Выбрать главу

- Отлично, детка! Об этом стоит подумать. Может быть, ваше предложение со временем признают гениальным, но сейчас, мне кажется, все-таки придется отвечать за потери.

- Наш ответ прост, Нина Ивановна. Если мы будем часами стоять на поле и спорить о регулировке, то потеряем еще больше. А то, что сейчас уходит в мякину, пойдет на корм скоту. Извините, мне нужно на другой участок, к другим разбойникам, как вы изволили выразиться.

Ульяна повернулась и пошла к стоявшему поодаль Агафону.

- Ну, а мы куда, Роман Николаевич? - не обращая внимания на слова девушки, утомленно спросила Нина Ивановна.

Спиглазов подумал, подумал и пригласил гостью на бахчи, отведать ароматных скороспелых уральских дынь.

Нина Ивановна с радостью согласилась.

Поджидая Ульяну, Агафон сидел в тени соломенной копны и разговаривал с Дашей.
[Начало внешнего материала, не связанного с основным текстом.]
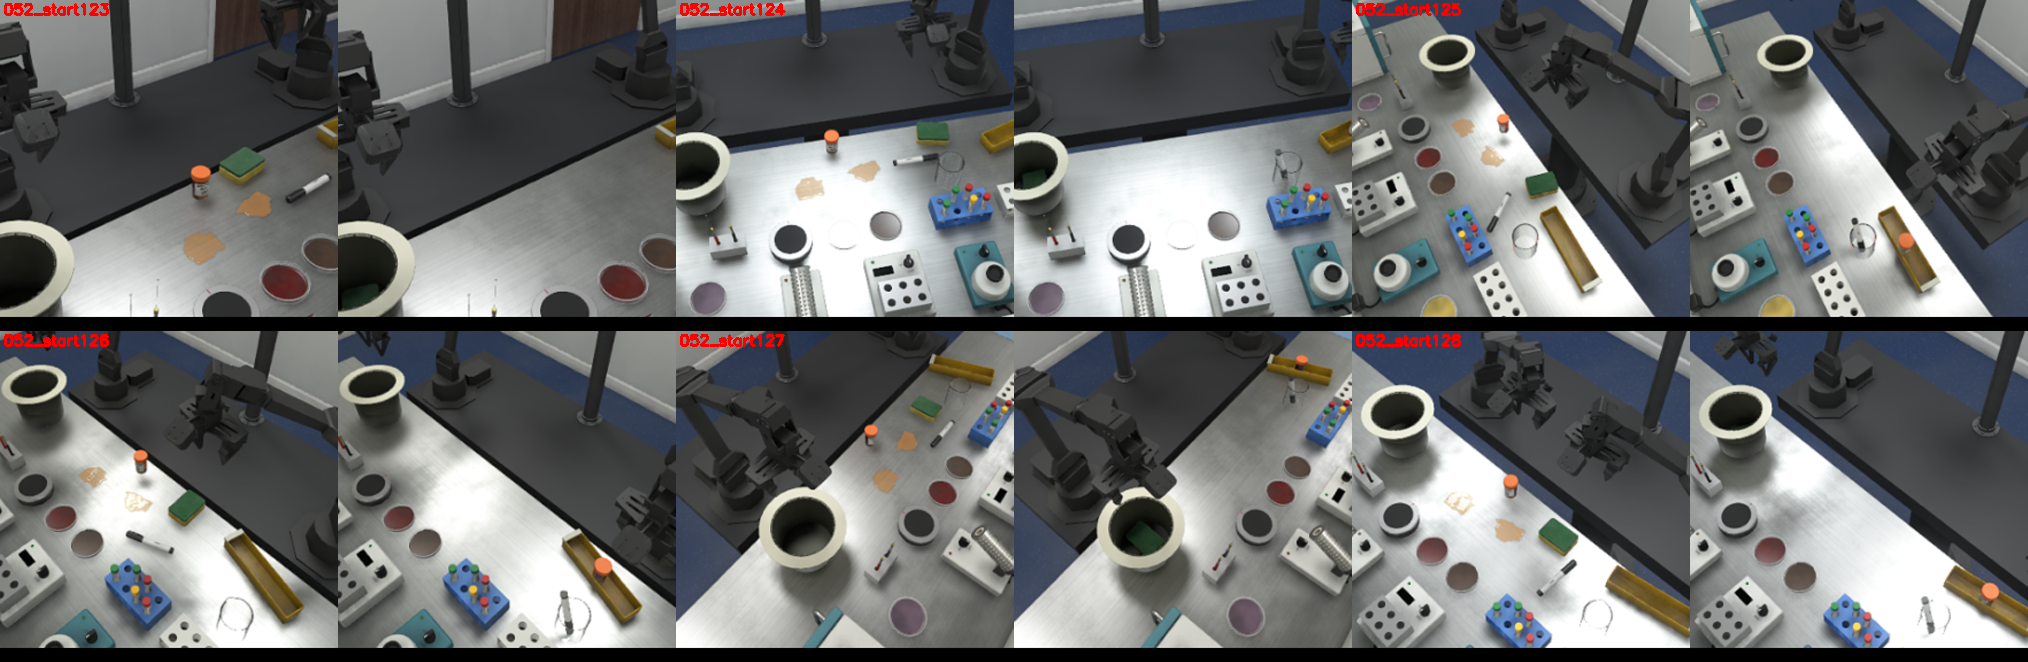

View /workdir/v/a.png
За последние месяцы девушка заметно подросла, казалось, еще больше округлилась, но по-прежнему была веселой и беспечной.

- Ужас как хочется за штурвалом поработать. А папашка мой усадил на эту драндулетину, и стала я бочковозом. Сижу верхом на бочке, как дуреха какая, парни гогочут, словно козлы на кошаре. Срамотища! - жаловалась она Агафону.

- Никакого сраму, Даша. Холодная водичка сейчас первейшее на поле дело, - посмеиваясь, успокаивал ее Агафон.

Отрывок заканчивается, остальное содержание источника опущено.